Friday, May 17, 2013

Diocesan Church Growth Strategies 6 - Mission Action Planning & Growth

Mike Chew on Mission Action Planning:
Experience in management at Philips electronics was very similar to his experience of the Diocese of Blackburn: a culture resistant to change, internal conflict, suspicion of top-down initiatives, intuitive rather than strategic leadership, falling performance, losing customers and best employees.

Change in both Philips and in the Diocese involved finding a common strategy process (not a strategy but a strategy process - Mission Action Planning is a process for discerning strategy, which looks different at each local level)


“the most important element of any strategy is actually desire…if someone doesn’t want to do it, it’s not going to happen, or it’s going to be done very poorly.” How do we generate the desire for change and growth within the church?

Training leaders and training them to train others "was probably the most powerful thing we did"

2 reviews, in 2007 (after 2 years) and 2010. On both occasions, showed that churches which had engaged most fully with MAPping had grown, those which didn't shrank. 

Of the 20 Diocese registering growth 2010-11, 15 are using Mission Action Planning in some form (the national total was 19 at the time, so of the 23 which were flat or declined, only 4 were using MAPs)

Bob Jackson on the national stats:
'it's a little bit early to relax and rejoice' - there's a 100 year long downward trend before the latest minor levelling out. 2000-10 is better than the 1990s, but it's still all negative numbers. 

CofE is looking at new membership measures: "church is not an attendance event, its an ongoing community" so things which measure belonging to the community, rather than attendance at events, are closer to the heart of what it is to be the church. 

Trialled in Lichfield: usual Sunday attendance of 26,000, worshipping participants 47,000 - on the new measure the Diocese is 75% bigger than the Sunday snapshot would suggest.

Joiners and leavers data: parishes in Lichfield asked to register membership, numbers joining (and why) and leaving (and why). This showed a net increase of 1300-1400 per year, with 50% of the joiners (roughly 4,000 in total) having no previous church background. Also helped the diocese to see how many were joining/leaving through transfers, births & deaths etc. 'Much more useful, richer statistics.'

There are now 1800 registered Messy Churches as of Feb 2013, the number is almost doubling every year, and there are many unregistered Messy Churches too, Jackson estimated 2 for every registered congregation. Average attendance is 55. That's 100,000 people in the registered ones, but membership will be more than attendance because people don't come every week. So there could be up to 400,000 people involved across the UK. 

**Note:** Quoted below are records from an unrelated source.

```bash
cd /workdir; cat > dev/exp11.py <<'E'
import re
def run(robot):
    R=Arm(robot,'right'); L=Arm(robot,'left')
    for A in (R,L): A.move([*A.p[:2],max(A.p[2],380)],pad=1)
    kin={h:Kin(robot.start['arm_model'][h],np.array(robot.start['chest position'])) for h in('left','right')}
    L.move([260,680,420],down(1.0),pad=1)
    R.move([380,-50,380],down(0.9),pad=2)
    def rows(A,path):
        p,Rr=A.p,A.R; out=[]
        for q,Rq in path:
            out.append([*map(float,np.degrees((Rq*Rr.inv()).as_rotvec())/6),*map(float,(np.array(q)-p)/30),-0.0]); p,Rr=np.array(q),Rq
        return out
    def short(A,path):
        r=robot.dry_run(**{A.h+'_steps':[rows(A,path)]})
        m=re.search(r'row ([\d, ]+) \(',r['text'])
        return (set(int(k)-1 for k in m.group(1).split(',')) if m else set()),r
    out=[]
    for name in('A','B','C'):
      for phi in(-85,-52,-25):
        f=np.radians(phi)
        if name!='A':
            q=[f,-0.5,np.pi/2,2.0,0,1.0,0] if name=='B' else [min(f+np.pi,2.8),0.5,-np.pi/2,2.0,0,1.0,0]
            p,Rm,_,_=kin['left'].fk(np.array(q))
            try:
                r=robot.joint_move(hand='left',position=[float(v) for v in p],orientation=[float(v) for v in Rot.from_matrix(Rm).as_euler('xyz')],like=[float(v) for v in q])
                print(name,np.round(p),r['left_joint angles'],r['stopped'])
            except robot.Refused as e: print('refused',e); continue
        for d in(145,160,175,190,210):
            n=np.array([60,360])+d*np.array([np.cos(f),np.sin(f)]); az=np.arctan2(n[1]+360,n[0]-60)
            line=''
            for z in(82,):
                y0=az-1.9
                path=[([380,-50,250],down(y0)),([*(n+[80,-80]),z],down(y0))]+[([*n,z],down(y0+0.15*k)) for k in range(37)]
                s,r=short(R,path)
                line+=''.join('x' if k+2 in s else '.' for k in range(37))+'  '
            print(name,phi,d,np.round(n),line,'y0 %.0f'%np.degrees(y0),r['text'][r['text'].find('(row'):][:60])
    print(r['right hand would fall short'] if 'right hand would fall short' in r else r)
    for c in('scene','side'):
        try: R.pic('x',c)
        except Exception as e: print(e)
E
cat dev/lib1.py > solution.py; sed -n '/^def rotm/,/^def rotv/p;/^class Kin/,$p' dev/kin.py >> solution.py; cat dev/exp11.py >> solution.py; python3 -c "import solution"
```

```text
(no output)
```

Comment: it's a mixed picture. Part of the energy for growth is coming from a dread of decline, rather than a positive theology of growth as the normal business of the church. Will more positive stats and good news lull us back into complacency? Can we find an engine for growth and change that isn't the prospect of imminent death (not a great motivator) but that is more to do with the love of God and the gospel of Jesus?

On a personal level, this thing about being trained to train others well keeps coming up. I'm not, and I know I need to be.